そこに、どこからともなく小さなフクロウが飛び降りてくる。ロカルシュの目でもある彼は船の方を向いて「ホゥゥ」と鳴く。ケイとマキアスがはフクロウの視線をたどり……ロカルシュ本人が駆けてくるのを見つけた。
「お医者先生ー! 隊長さーん! そろそろお船が出るってぇ~!!」
「……だそうだ、先生。船に乗ってくれ」
「分かった」
ケイは掴んでいたマキアスの手を離すと、彼に促され先に歩き出した。向かってきたロカルシュは速度を下げ、ケイとすれ違う寸前のところで飛んできたフクロウを受け止め、体を反転させてケイの横についた。
「あれ? 先生、お兄ちゃんたちと合流するんじゃなかったのー?」
「そのつもりだったんだがな。ちょっと事情があってこちらに同行することになった」
「そーなの? 私としては知らない人がいっぱいよりは嬉しいけどぉ……」
「キミこそ、小騎士殿との合流はできないままでよかったのか?」
「あ。先生も知ってたー?」
「まあな。さっきマキアス殿から聞いたんだ」
「そかー。私はね、セナと会えないのはよくないんだけど……フィナン隊長、最初はセナと合流しろって言ってたのに、それ無しにしてマキアス隊長たちを手伝えって言うしぃ……セナにも昨日届いた鳩で隊長の指示に従えって言われたしぃ……」
「小騎士殿の方はどうなりそうなんだ?」
「フィナン隊長が何とかするから、心配ないってー」
「……そうか」
「私はねー、セナがそうしろって言うなら、そうしなきゃなの」
ロカルシュは騎士として上司であるフィナンに従うのではなく、相棒のセナの言葉で騎士の任務に就くと言う。これで万が一にもセナがロカルシュに「朱櫻に来い」と言っていたら、フィナンはどう手を打ったのだろうか……。
ケイ自身はそれをはっきりと確認したわけではないが、セナは規律違反を犯してソラを東ノ国に連れ出している。後で罰を受けることについては当然ながら理解した上での行動ということになるわけだが、そこにロカルシュを巻き込むほど、あの少年は人でなしになれない。大切な相棒であれば、なおさら遠ざけようとするだろう。
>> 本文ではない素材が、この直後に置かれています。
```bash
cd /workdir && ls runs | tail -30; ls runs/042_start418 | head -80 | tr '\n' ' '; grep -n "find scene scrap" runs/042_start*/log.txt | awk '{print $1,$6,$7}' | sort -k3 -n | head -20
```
他人の特性を理解することに長けたフィナンであれば、その程度のことは考えてみずとも分かったはずだ。ましてや自分の部下ともなればなおさらである。つまり、彼はロカルシュを意向通りに動かせると最初から想定済みだった、ということだ。
「……」
ケイはわずかに振り返り、後ろからついて来るマキアスを横目に見る。彼は国王の命が下っているというのに、のんきにあくびを漏らしていた。
フィナンが狐ならマキアスは狸といったところか。
諦めたように肩を落とすケイに、狸の大将が首を傾げる。
「何だ先生。どうしたよ?」
「いや、別に。何でもないさ……」
類は友を呼ぶというわけではないが、ロクでもない人間は同じくロクでもない人間に捕まる。ケイはもう少し自分が身綺麗だったらと、このとき初めて後悔したのだった。